HEADQUARTERS, TENTH ARMY CORPS, FUSSELL'S MILL, VA., Aug. 19, 1864.


General Order.


The Major-General commanding congratulates the Tenth Corps upon its success. It has on each occasion, when ordered, broken the enemy's strong lines. It has captured, during the short campaign, four siege guns protected by the most formi- dable works, six colors, and many prisoners. It has proved itself worthy of its old Wagner and Sumter renown. Much fatigue, patience, and heroism may yet be demanded of it, but the Major- General commanding is confident of the response.


MAJOR-GENERAL D. B. BIRNEY.


(Signed, ) EDWARD W. SMITH, Lt .- Col. and A. A. G.
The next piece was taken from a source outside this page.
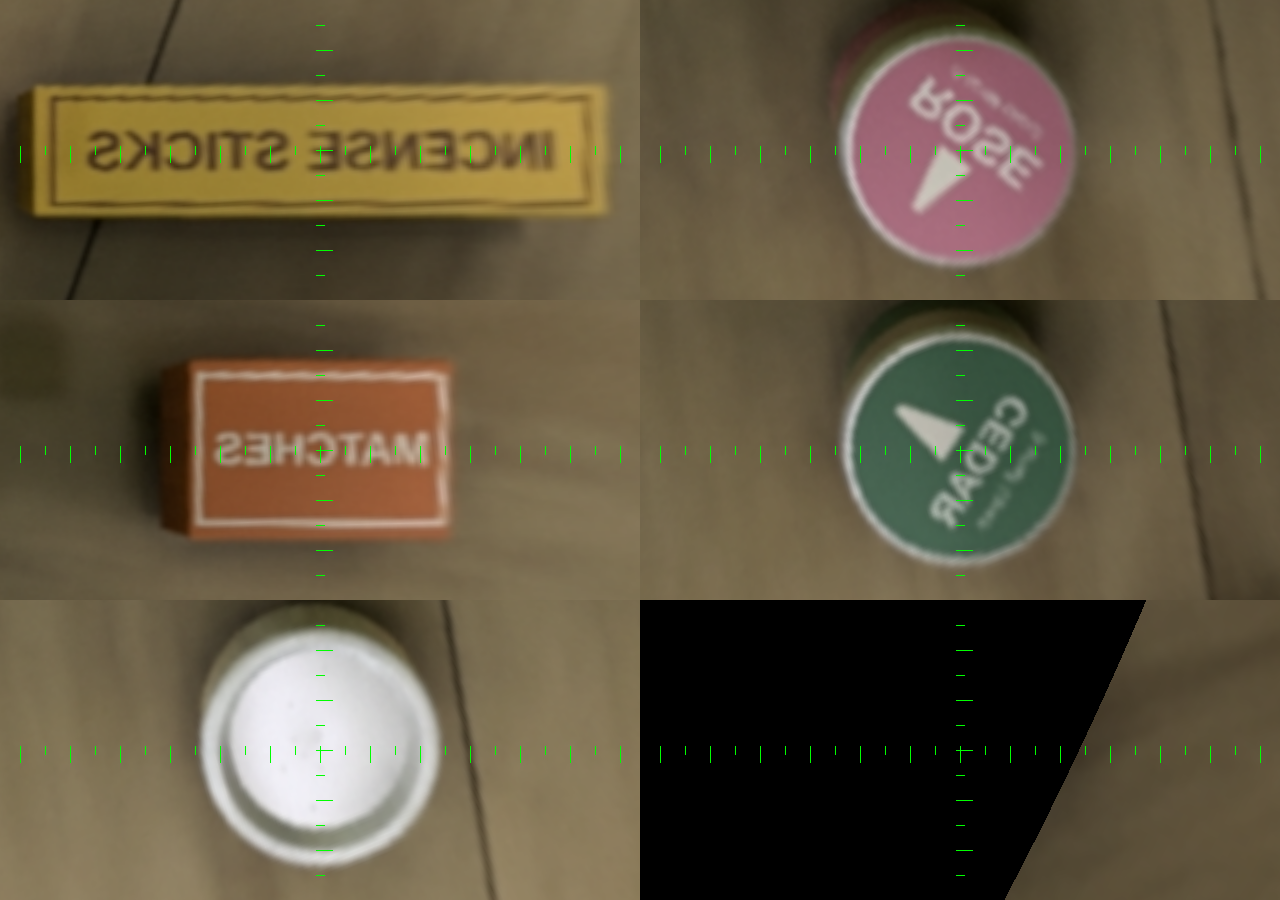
On the 20th Hancock was instructed to retire from the north side of the James. . Immediately after dark the two divisions of the Second Corps, with the cavalry and the artillery, began this movement, which was covered by the troops of our corps. It rained all through the night, as it had almost continually since the night of the 18th. During the night of the 20th we followed the retiring Second Corps, and, reaching the redan on Strawberry Plains, our brigade went into bivouac, after throwing out a strong picket line. At daylight of the 21st we were in line again, and, crossing the ponton bridge to the south side of the river, recrossed the river by the upper bridge, marching into our camp ground at Deep Bottom at five o'clock, just the hour of the morning at which, exactly one week before, we opened fire on the Deep Bottom front, initiating a week of hard campaigning.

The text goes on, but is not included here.